Who doesn’t love vegetable soup or a great salad? It’s even better when the ingredients are harvested from a garden of your own design, one that’s beautiful as well as productive. Join Jennifer in learning how to nurture, prepare and consume fresh produce. It may positively impact your whole life!

Growing Soil



A garden editor was visiting my kitchen garden. He looked at my vegetable beds and said, “You really have great soil.” I savored the complement. “Thank you, I work very hard at it.” Dirt. It all comes down to the dark, crumbly layer of the earth’s crust where worms and microbes live- the stuff that sticks to your hands and gets embedded in your fingernails.

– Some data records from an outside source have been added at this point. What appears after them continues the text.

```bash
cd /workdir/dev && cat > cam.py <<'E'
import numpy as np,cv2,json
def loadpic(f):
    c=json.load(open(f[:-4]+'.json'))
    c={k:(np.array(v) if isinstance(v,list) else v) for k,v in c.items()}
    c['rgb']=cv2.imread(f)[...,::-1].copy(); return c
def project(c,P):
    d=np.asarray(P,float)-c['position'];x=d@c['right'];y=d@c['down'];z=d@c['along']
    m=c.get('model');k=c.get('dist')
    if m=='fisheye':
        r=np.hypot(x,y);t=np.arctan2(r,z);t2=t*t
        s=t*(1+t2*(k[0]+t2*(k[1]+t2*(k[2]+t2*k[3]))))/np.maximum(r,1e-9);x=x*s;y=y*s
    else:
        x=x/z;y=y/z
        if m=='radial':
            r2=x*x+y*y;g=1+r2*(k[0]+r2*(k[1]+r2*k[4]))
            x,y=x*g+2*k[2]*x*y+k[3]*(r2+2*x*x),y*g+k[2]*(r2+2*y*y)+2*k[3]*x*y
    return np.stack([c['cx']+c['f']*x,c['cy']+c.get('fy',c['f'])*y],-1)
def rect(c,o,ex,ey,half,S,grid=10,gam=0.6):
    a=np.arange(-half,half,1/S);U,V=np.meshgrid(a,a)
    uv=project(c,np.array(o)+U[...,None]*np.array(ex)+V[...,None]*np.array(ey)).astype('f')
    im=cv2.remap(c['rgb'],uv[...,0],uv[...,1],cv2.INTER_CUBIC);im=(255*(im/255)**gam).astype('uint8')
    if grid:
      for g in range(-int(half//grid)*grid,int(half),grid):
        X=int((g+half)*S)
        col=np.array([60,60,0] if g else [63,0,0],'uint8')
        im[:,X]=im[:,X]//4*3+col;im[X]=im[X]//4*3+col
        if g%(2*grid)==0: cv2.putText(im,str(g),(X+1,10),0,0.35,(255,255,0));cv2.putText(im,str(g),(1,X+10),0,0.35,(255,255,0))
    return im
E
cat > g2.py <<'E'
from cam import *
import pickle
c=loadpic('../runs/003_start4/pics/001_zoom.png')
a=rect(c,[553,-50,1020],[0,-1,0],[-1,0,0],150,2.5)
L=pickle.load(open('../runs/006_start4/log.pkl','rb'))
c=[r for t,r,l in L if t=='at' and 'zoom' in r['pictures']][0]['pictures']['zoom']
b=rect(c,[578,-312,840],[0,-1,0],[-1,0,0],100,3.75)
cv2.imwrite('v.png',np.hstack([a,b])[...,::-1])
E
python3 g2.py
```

When I began building my kitchen garden I started with a typical suburban landscape in the Midwest… a site that had been scraped clean when the builder built the house; removing the topsoil and leaving some pale, clayey, rocky mess, devoid of organic matter. I was left with a hard cracked surface resembling concrete.

To grow a bountiful garden, especially one that is overflowing with things to eat, focus on growing soil, not necessarily crops. Take time to prepare the beds, adding copious amounts of organic matter and tilling the soil. New garden preparation can be a slow process but you won’t regret the time and labor. A well- prepared and maintained planting bed will increase your harvest, cut down on weeding and last for many years.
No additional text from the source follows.